Yeah, well... let's work on plan B.
I love to write, and that's something that occasionally people do make money at. I'm submitting short stories to literary journals, writing in my blog again to get my skills back, and I'm polishing up a novel and will continue the search for an agent. I wrote a screenplay about my experience at a large discount retail store, got some great feedback from my friend Jennifer about fixing it up, so I'm working on that and hope I can figure out what to do with it once it's done. I would love to write for a living - I could be home with my kids and never have to worry that the HR girls are making fun of my thrift-store jeans and the shirt I've had since 2002 (which probably also came from a thrift store).

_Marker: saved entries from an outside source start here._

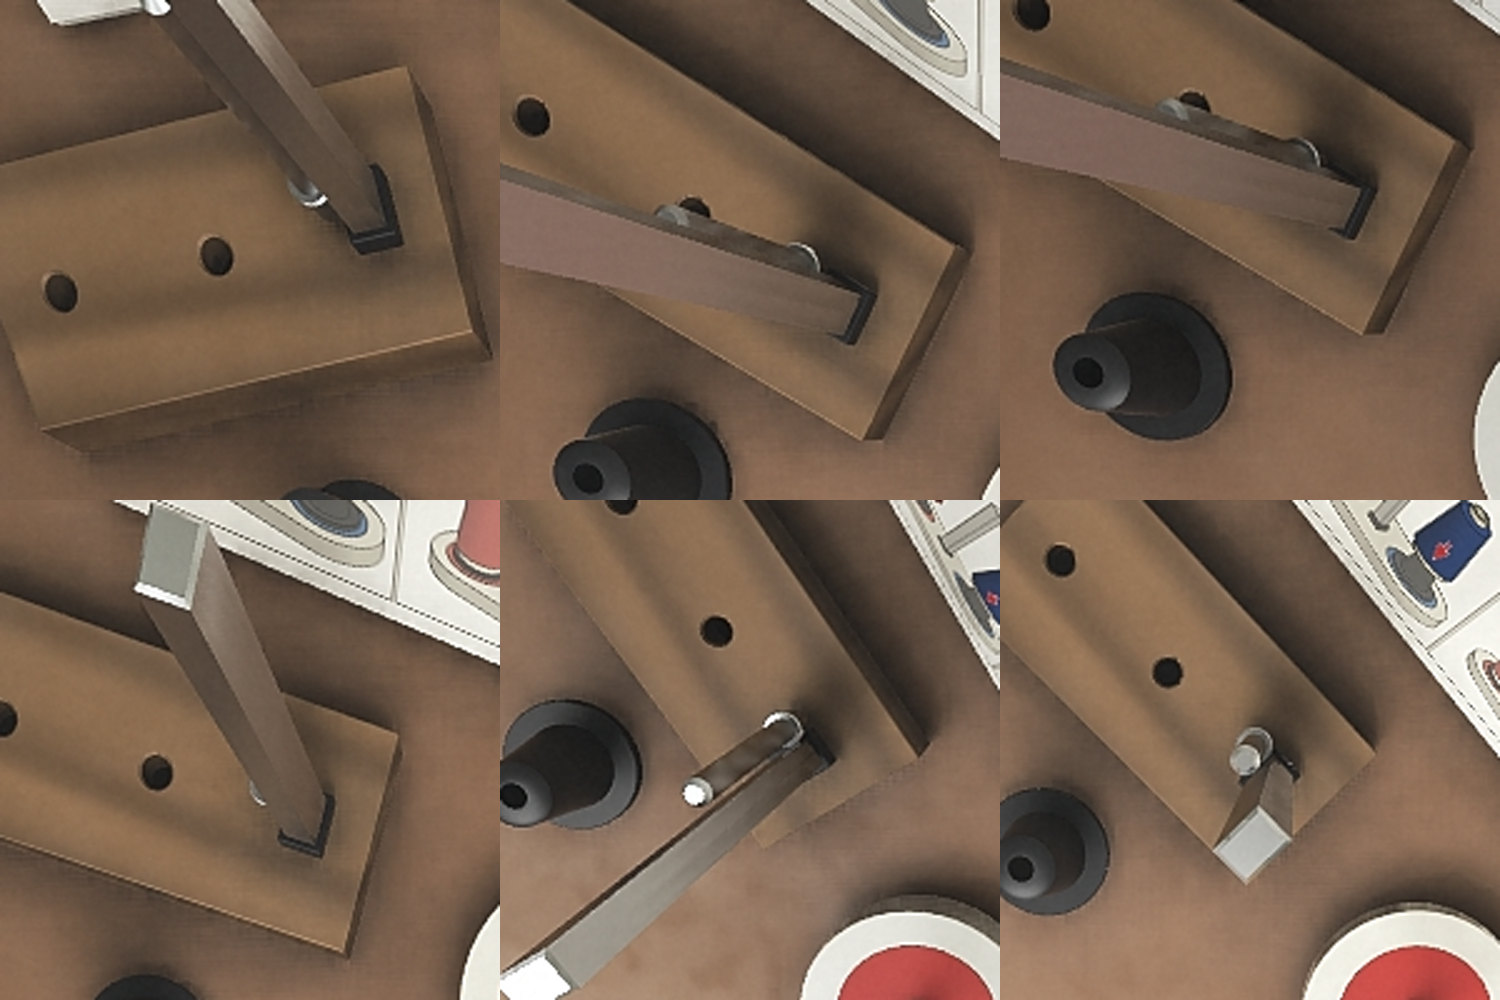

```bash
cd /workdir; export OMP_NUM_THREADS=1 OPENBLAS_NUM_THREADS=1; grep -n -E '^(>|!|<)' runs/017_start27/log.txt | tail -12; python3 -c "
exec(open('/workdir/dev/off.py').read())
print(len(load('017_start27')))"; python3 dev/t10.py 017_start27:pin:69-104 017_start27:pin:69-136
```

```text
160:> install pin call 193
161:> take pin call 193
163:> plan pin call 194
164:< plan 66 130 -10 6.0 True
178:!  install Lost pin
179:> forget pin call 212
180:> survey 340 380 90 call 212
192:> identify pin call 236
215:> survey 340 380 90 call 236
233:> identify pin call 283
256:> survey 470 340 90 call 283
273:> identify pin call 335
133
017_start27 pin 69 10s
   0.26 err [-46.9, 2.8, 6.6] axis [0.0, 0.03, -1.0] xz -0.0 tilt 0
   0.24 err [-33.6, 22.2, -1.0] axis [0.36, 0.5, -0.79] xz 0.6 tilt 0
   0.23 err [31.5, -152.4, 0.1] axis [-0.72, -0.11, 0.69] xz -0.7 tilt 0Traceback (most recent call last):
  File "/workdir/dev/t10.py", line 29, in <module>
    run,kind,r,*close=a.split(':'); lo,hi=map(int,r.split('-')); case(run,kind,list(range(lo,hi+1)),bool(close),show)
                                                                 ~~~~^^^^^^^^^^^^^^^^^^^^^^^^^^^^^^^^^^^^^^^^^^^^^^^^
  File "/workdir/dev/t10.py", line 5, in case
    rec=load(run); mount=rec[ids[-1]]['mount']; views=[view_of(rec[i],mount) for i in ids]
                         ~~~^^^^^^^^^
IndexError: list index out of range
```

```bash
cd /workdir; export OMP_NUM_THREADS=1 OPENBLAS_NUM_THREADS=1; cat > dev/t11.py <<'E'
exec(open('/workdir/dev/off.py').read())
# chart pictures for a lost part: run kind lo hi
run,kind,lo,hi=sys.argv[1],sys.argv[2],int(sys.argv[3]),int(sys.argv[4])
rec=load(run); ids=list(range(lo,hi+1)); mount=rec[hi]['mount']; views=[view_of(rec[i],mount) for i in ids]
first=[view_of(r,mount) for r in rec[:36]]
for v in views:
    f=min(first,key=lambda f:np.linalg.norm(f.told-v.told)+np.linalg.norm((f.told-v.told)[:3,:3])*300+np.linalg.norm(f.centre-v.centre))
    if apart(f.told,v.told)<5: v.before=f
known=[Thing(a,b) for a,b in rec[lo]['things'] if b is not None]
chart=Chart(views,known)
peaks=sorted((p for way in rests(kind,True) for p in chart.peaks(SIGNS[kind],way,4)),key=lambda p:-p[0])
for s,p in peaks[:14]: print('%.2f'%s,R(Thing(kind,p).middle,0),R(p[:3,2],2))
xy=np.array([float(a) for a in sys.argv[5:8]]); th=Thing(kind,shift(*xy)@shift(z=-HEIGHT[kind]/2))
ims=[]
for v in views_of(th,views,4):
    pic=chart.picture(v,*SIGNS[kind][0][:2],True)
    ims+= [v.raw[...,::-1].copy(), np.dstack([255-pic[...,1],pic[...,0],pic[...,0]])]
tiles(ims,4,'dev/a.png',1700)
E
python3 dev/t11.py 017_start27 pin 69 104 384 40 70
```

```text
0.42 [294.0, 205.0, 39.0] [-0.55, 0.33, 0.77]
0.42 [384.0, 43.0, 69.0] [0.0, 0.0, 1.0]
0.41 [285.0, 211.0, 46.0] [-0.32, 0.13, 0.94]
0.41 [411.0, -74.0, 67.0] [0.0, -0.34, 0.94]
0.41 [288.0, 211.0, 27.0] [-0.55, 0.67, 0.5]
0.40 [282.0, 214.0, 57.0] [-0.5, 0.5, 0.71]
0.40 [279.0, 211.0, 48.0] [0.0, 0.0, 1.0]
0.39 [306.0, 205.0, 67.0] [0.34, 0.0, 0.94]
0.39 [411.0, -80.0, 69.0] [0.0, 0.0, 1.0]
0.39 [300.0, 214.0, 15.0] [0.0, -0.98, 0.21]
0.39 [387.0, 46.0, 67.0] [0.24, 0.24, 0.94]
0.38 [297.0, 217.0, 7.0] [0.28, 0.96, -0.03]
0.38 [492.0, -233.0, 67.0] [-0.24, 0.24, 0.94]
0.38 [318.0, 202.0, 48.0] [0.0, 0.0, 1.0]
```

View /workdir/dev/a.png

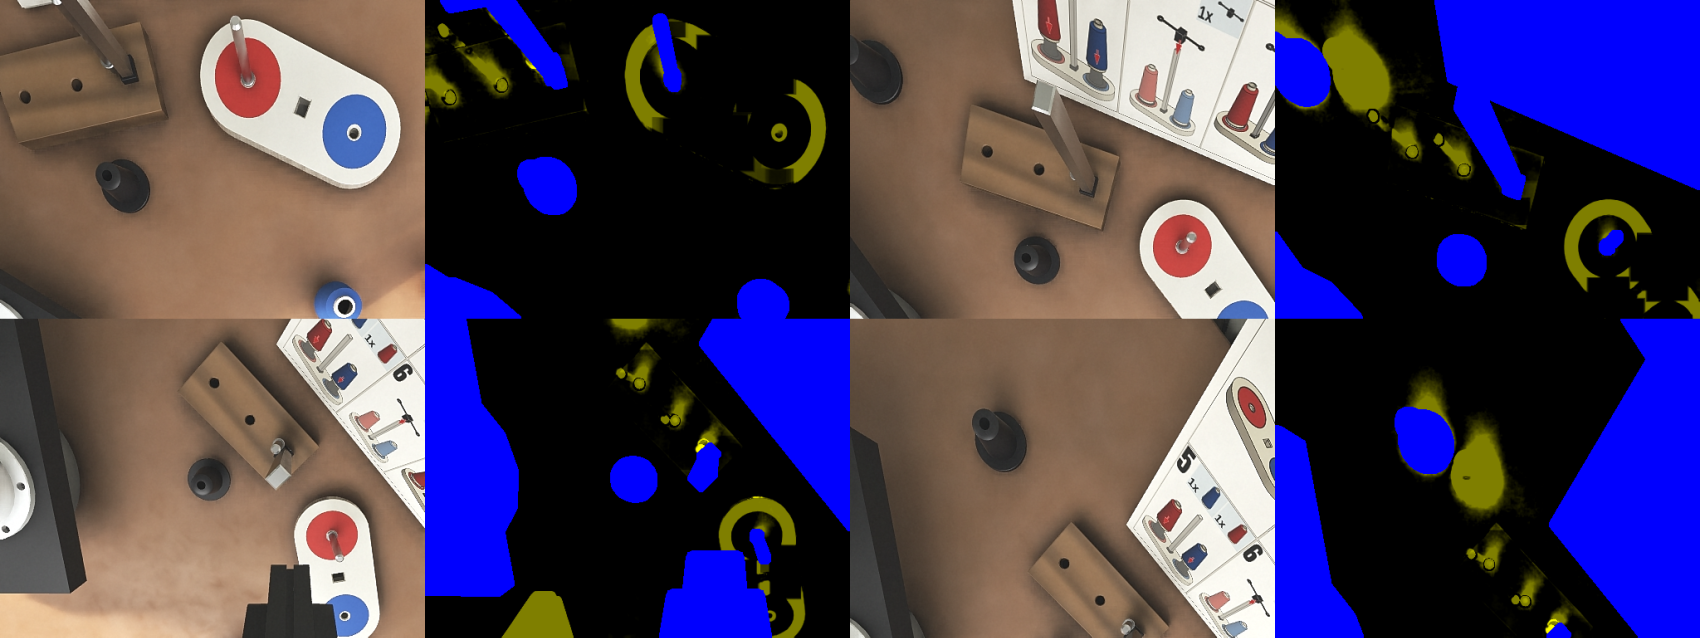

I also had an idea for a good use for old abandoned grocery store sites, an idea that would require money, time and sweat in large measure. I don't know if it would ever make money, don't know if I'm even qualified to think about something on that scale, don't know if I would be setting myself up for a gigantic failure. I thought and thought about this idea, and almost had myself talked out of even looking into it, and then this was posted on my Facebook home page by a fan page I like, it's a quote by Gary Vaynerchuk.
"I beg you to take a shot. Roll up on that hot chick in the bar and ask her out. Roll up on that good-looking dude and ask him to coffee. Roll up on your business idea and make it happen. Because being 50, 60, 70, 80, 90 and having regrets that you didn't swing the bat is the worst of them all. Our "at bat" is in front of us. Take a swing."
After I stopped editing this quote to fix the grammar, I signed up for a one day seminar at the community college for entrepreneurs. Then I searched some of the job sites for editing jobs. I have enough regrets. Sa-wing batter...
2 comments:
So glad you're back, and hope the job thing works out. Patience is hard to come by when bills are due!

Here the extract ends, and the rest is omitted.